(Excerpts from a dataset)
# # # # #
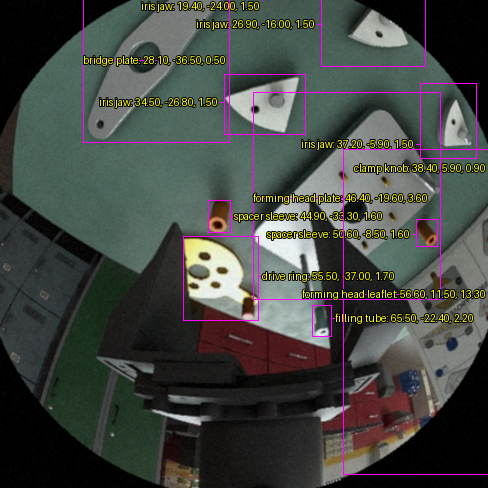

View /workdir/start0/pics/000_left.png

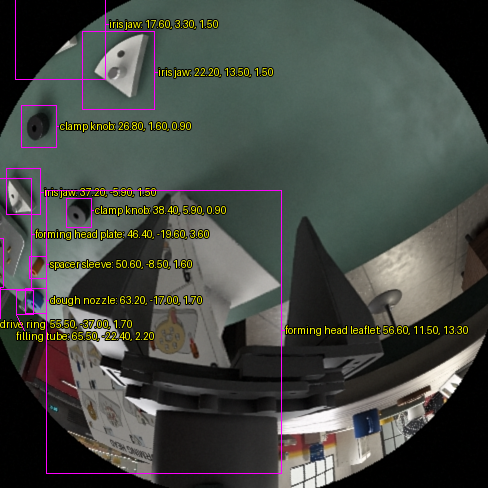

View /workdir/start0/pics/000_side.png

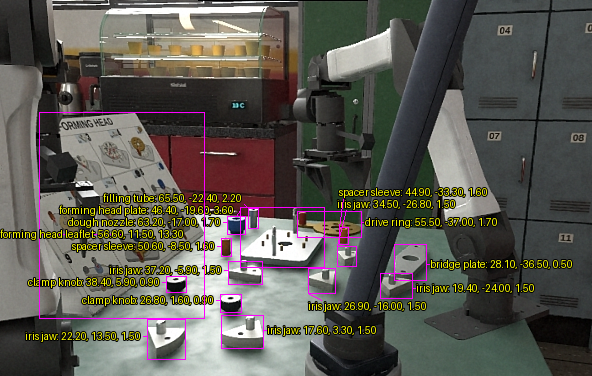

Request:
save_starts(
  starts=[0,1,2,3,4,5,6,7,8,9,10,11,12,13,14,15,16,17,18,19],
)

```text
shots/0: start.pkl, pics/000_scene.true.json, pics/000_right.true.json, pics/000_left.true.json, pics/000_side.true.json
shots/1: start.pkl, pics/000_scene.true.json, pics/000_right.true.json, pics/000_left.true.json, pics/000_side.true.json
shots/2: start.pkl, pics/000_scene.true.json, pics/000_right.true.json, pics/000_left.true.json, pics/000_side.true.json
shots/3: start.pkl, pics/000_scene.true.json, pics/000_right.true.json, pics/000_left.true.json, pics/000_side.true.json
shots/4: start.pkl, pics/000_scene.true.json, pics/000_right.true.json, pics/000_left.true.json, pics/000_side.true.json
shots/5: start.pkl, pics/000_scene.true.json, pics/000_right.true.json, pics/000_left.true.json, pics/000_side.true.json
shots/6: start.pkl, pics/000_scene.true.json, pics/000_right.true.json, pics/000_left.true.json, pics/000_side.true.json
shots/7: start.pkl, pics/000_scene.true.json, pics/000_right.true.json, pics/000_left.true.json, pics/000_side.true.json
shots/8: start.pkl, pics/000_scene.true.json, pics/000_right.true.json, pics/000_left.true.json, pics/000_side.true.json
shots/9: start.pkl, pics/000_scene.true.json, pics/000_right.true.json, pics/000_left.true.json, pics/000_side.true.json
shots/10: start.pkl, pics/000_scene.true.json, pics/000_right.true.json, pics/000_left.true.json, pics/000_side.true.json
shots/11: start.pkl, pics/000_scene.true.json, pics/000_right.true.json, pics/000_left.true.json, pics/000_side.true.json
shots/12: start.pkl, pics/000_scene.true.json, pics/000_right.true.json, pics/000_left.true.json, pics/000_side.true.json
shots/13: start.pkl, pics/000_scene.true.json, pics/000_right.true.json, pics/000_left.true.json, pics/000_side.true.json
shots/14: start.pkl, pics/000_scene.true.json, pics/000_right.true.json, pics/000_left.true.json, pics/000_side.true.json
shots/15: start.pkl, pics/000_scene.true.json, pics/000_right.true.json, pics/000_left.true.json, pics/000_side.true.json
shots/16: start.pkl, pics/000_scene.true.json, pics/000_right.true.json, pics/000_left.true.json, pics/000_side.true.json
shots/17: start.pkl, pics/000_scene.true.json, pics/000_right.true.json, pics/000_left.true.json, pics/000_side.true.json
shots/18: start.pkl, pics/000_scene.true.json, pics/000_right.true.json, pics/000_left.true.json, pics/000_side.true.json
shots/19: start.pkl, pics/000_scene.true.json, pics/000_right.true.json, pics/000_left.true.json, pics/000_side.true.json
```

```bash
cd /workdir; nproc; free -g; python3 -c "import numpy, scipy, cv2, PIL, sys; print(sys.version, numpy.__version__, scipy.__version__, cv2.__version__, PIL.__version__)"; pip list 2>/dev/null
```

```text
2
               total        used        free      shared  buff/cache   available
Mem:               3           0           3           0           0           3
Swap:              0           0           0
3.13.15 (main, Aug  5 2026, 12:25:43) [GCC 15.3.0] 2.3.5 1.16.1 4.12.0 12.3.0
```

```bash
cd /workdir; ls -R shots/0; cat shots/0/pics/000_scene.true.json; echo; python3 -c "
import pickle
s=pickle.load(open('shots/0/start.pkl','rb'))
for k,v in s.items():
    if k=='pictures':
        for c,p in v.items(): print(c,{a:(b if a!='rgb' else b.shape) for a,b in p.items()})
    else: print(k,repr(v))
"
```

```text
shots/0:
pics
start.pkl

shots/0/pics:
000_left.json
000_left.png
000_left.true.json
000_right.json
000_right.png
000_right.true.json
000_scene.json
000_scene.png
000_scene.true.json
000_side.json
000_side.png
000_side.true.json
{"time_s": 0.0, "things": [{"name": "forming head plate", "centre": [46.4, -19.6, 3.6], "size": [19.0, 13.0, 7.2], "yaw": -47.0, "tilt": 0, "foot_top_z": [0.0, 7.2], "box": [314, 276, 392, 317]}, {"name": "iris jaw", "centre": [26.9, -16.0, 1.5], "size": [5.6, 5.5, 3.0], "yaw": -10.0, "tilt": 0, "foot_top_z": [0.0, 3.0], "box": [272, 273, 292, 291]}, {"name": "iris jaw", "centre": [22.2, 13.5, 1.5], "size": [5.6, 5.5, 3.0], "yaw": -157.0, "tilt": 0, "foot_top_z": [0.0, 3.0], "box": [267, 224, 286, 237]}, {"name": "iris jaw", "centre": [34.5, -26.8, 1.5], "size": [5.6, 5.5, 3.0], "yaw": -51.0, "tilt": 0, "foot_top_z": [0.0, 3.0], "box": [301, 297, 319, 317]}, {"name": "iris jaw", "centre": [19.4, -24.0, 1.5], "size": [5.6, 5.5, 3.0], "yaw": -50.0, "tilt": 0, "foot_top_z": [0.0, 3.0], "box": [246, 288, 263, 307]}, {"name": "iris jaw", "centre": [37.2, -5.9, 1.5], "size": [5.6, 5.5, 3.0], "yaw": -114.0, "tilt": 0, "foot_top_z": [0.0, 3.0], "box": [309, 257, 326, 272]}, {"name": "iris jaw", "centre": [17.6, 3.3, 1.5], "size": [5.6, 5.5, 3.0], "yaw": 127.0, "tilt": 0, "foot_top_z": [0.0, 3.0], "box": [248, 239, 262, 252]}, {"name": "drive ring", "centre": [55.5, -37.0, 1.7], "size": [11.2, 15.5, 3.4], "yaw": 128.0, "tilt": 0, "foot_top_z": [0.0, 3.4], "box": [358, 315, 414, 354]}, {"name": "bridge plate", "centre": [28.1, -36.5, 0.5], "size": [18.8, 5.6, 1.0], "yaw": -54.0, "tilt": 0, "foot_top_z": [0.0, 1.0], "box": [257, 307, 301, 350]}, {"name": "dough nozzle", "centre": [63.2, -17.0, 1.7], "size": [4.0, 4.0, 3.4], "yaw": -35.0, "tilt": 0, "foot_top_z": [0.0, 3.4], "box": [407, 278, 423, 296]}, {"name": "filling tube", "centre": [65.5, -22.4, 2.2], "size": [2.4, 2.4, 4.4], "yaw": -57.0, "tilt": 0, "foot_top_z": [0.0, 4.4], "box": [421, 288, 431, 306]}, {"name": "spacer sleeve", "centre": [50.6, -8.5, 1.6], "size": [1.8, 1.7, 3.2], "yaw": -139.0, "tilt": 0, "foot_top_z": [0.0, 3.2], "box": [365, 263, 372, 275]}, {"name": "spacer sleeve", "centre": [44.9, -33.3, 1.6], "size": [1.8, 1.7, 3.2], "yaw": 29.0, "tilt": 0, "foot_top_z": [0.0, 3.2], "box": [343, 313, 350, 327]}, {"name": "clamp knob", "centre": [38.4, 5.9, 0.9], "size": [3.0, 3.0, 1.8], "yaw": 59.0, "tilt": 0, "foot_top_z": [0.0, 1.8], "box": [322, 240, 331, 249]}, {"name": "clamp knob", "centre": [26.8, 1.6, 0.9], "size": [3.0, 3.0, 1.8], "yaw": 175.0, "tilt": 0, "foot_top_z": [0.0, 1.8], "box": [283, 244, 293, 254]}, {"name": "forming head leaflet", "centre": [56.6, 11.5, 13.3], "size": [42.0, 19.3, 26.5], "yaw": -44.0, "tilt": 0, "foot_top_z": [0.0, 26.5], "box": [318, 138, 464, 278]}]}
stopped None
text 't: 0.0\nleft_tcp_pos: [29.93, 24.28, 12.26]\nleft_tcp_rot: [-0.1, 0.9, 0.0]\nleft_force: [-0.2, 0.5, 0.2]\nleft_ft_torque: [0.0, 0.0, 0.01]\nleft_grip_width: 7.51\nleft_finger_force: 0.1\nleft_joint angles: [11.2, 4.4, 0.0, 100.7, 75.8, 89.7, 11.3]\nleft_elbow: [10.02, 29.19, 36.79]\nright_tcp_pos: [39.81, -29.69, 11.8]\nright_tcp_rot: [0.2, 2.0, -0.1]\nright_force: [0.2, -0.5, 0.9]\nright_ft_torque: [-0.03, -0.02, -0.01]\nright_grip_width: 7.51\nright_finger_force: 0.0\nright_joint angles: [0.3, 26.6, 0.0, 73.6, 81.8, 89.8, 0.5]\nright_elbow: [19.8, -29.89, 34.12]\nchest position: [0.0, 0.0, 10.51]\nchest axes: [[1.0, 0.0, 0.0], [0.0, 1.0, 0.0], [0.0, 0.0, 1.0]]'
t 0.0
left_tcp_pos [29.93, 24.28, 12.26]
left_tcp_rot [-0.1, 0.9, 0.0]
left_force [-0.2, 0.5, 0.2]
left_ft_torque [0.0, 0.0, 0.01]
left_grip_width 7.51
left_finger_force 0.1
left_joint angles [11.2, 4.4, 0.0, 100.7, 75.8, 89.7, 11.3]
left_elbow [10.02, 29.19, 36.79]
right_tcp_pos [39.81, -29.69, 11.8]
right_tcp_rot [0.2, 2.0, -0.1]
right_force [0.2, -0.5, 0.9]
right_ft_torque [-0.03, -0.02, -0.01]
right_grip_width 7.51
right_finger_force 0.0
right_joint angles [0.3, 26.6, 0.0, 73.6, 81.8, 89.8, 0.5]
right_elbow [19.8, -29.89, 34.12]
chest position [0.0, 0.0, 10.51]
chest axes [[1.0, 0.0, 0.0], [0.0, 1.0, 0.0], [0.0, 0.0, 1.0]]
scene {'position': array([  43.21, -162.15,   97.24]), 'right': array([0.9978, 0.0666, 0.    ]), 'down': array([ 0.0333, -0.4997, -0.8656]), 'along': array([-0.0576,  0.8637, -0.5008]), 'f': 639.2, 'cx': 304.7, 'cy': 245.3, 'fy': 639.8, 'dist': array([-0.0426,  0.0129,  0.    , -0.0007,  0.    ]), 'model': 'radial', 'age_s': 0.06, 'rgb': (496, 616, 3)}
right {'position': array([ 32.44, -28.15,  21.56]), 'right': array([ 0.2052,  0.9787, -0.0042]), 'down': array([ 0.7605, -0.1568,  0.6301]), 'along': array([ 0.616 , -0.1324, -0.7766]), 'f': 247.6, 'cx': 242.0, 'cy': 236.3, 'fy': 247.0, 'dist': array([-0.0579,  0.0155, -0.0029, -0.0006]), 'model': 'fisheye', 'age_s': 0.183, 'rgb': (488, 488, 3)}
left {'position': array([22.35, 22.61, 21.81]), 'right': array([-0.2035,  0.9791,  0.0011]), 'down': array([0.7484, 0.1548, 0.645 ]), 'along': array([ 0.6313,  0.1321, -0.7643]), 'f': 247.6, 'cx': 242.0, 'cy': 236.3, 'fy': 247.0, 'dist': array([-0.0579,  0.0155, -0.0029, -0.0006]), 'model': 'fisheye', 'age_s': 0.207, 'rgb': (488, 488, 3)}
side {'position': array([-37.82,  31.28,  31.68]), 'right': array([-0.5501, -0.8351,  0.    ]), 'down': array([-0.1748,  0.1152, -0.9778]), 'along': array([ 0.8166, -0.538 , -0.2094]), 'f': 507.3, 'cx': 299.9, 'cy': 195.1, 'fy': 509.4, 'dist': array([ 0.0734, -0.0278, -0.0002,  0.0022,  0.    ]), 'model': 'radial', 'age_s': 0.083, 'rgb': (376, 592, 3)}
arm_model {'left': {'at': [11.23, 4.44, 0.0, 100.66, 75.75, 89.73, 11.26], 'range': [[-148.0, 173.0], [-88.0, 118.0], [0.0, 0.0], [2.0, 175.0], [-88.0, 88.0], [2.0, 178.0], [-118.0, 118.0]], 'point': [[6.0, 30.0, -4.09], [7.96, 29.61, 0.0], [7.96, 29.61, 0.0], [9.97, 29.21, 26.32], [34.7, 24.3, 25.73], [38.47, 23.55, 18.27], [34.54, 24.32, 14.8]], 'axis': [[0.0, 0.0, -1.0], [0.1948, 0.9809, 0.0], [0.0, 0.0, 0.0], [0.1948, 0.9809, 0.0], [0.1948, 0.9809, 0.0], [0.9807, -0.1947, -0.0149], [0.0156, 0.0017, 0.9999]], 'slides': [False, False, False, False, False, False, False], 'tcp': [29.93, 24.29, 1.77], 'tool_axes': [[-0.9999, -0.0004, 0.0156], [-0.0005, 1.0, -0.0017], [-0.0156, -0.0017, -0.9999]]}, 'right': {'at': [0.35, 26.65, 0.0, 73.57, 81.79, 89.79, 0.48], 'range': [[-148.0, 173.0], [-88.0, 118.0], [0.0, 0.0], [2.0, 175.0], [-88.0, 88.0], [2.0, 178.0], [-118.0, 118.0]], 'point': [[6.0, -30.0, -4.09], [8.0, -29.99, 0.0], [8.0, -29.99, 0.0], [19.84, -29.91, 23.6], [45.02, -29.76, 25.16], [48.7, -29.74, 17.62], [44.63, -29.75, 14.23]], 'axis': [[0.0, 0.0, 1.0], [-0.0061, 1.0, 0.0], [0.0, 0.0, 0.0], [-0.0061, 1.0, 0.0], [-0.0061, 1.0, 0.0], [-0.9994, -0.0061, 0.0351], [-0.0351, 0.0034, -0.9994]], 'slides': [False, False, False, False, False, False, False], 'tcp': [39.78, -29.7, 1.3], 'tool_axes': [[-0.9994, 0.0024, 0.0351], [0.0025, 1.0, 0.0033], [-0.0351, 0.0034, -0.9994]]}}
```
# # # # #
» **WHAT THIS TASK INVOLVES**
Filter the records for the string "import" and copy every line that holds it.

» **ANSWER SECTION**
cd /workdir; nproc; free -g; python3 -c "import numpy, scipy, cv2, PIL, sys; print(sys.version, numpy.__version__, scipy.__version__, cv2.__version__, PIL.__version__)"; pip list 2>/dev/null
import pickle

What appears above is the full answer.